Price gouging laws have become more relevant than ever, but a historical review reveals that price gouging laws may be a historically recent, and misguided development. It was not until 1979 that New York State enacted the nation’s first law explicitly targeted at price gouging.
In response to the heating oil shortages during the winter of 1978-1979, New York enacted the first state price gouging law. The law provided that “the inability of these persons [heating oil consumers] to pay for home heating oil will result in severe hardship, especially among the elderly and the very young, and could result in the loss of lives.” (New York Assembly Bill 25, 1979). Specifically, under the NY statute:
[d]uring any abnormal market disruption of the market for consumer foods and services vital and necessary for the health, safety and welfare of consumers, resulting from stress of weather, convulsion of nature, failure or shortage of electric power or other source of energy, strike, civil disorder, war, national or local emergency, or other cause, no merchant shall sell or offer to sell any such consumer goods or services for an amount which represents and unconscionably excessive price.
Then Attorney General Robert Abrams brought the first known legal action under New York’s price gouging statute in 1985 following Hurricane Gloria. AG Abrams “obtained $30,000 in refunds for Long Islanders who were overcharged for tree removal” following the storm. See Cale Wren Davis, An Analysis of the Enactment of Anti-Price Gouging Laws (Jan. 2008) (unpublished M.S. thesis; Montana State University) (hereinafter “Davis”). However, it was not until 1998 that the New York statute was amended and expanded to reach up into the supply chain, prohibiting “any party within the distribution chain of consumer goods from excessively hiking prices” during an emergency. (New York Senate Bill 2664, 1998). According to the bill’s Assembly sponsor, the amendment was “particularly important in light of the destruction caused by the ice storms and tornadoes, which recently plagued parts of upstate New York.” See David, supra at 36. According to a summary of the bill, the amendment was meant to protect consumers from the spikes in oil prices that followed from the invasion of Kuwait and the Exxon Valdez oil spill. Id. at 46.
During the 1980s, only three other states passed price gouging laws: Hawaii, Connecticut, and Mississippi. Ramping up in the 1990s, eleven states passed price gouging laws, including Florida and California. Florida’s price gouging law was passed following Hurricane Andrew in 1992. While California’s price gouging law was introduced in 1994 after the Los Angeles Department of Consumer Affairs received more than 1,400 complaints about price gouging following the Northridge earthquake. See David, supra at 58. The ten percent limitation was originally opposed by the California Department of Consumer Affairs, who argued for a less restrictive ceiling of fifty percent, but ultimately withdrew its fifty percent recommendation. Id. at 59. In response to the 2003 wildfires in California, hotels were added to California’s price gouging law in 2004. Id.
More recently, many states began to pass price gouging laws in response to the terrorist attacks on 9/11 and various hurricanes and natural disasters.

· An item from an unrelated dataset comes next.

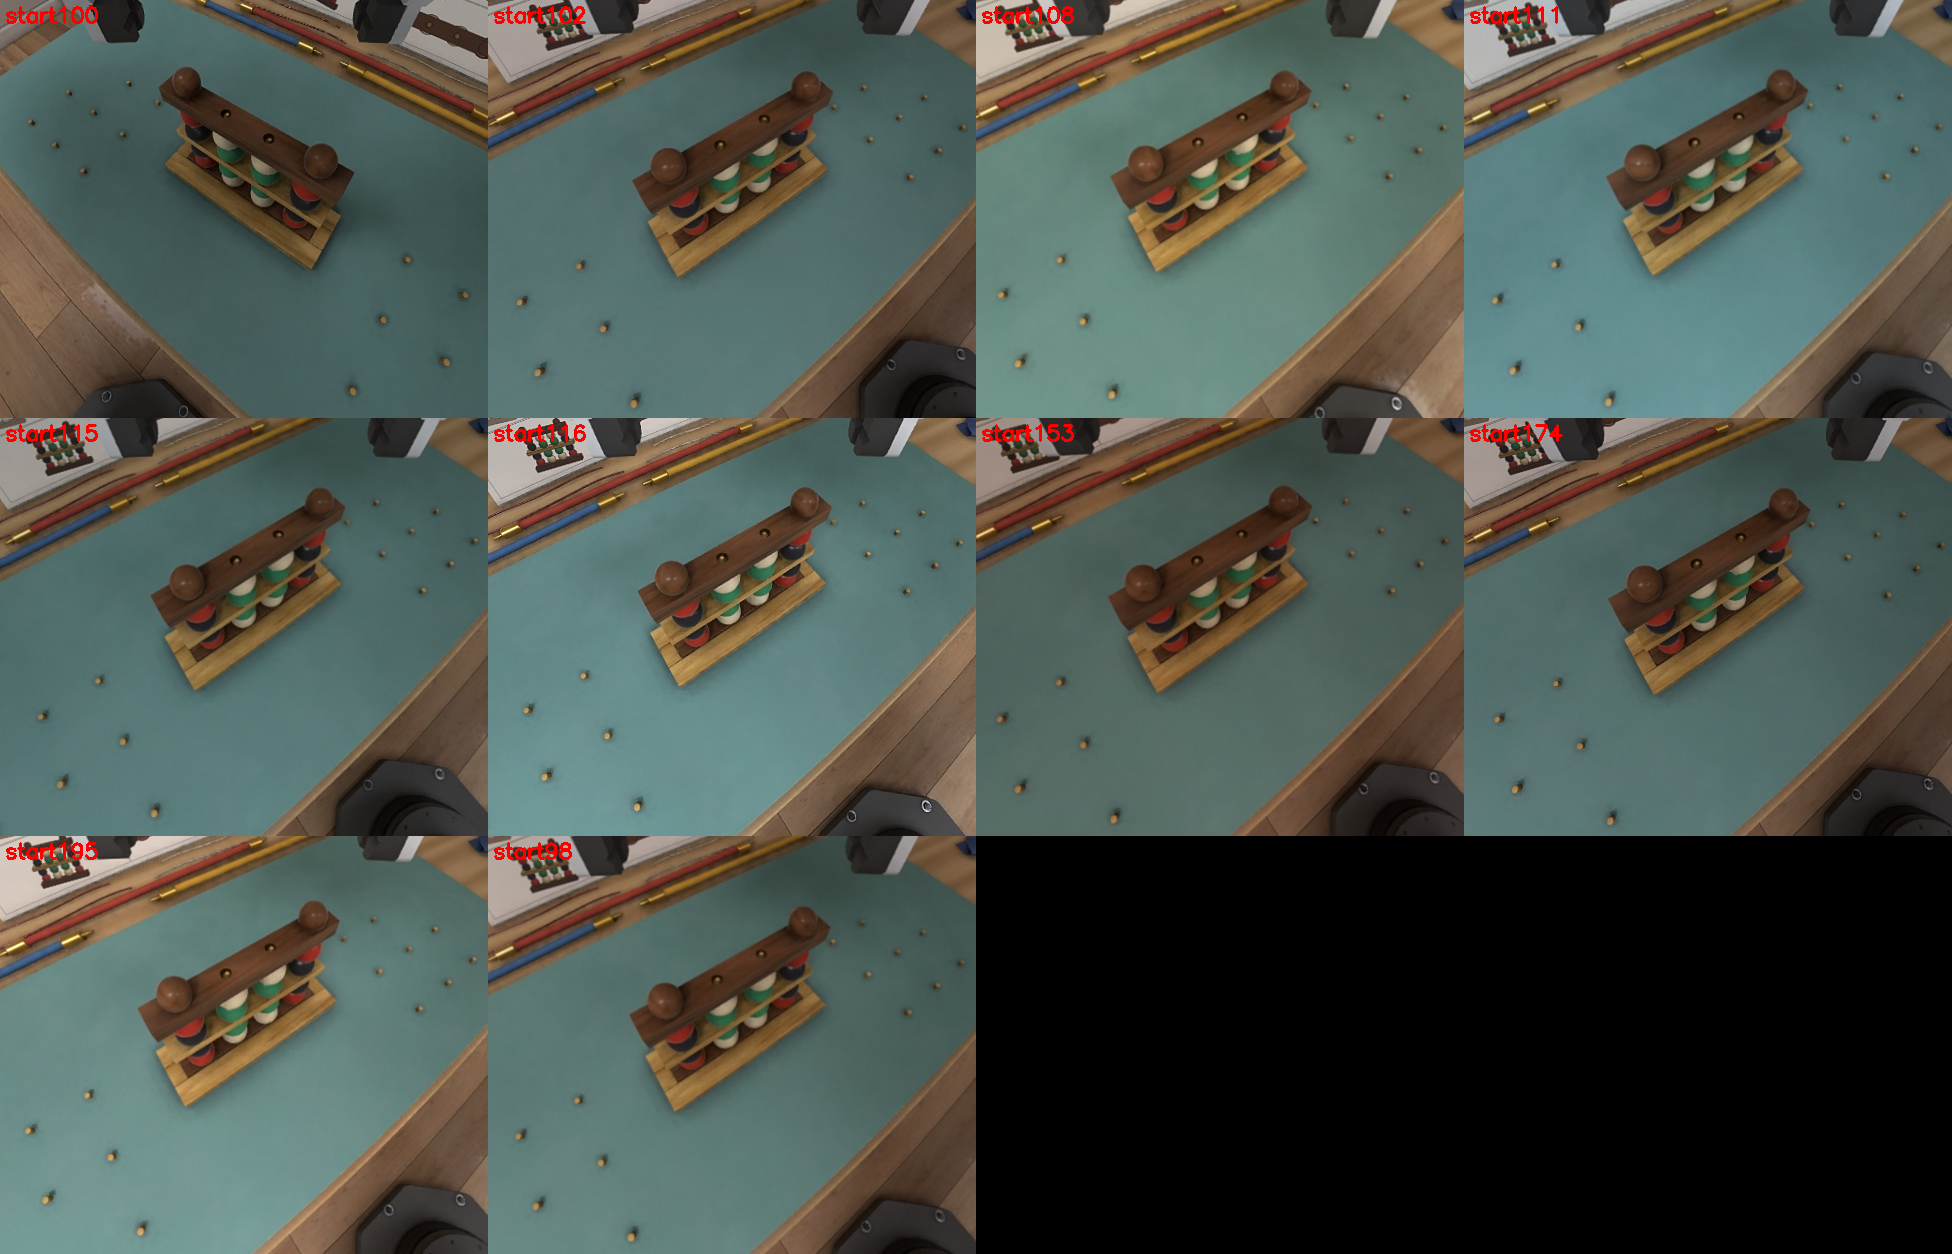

Today, the majority of states have price gouging laws, including Colorado and Alaska, who introduced and passed legislation in response to the COVID-19 pandemic.
However, while price gouging laws may be intended to protect consumers in states of emergency, some economists argue that “[p]rice controls interfere with the ability of merchants and consumers to settle freely on the prices at which they will trade.” See Michael Giberson, The Problem With Price Gouging Laws: Is optimal pricing during an emergency unethical? CATO Inst. (2011). Arguably, price controls may also “reduce economic welfare: by limiting price increases in areas harmed by emergencies,” “discourage conservation of goods and services precisely when they are needed most” and “discourage extraordinary efforts to bring goods in high demand into the affected area.” Id.
A brief review of the history of price gouging laws demonstrates that most price gouging laws were passed following natural disasters. Only time will tell if the remaining states without price gouging laws follow in the footsteps of their fellow states, and too, pass price gouging laws in response to the current state of emergency.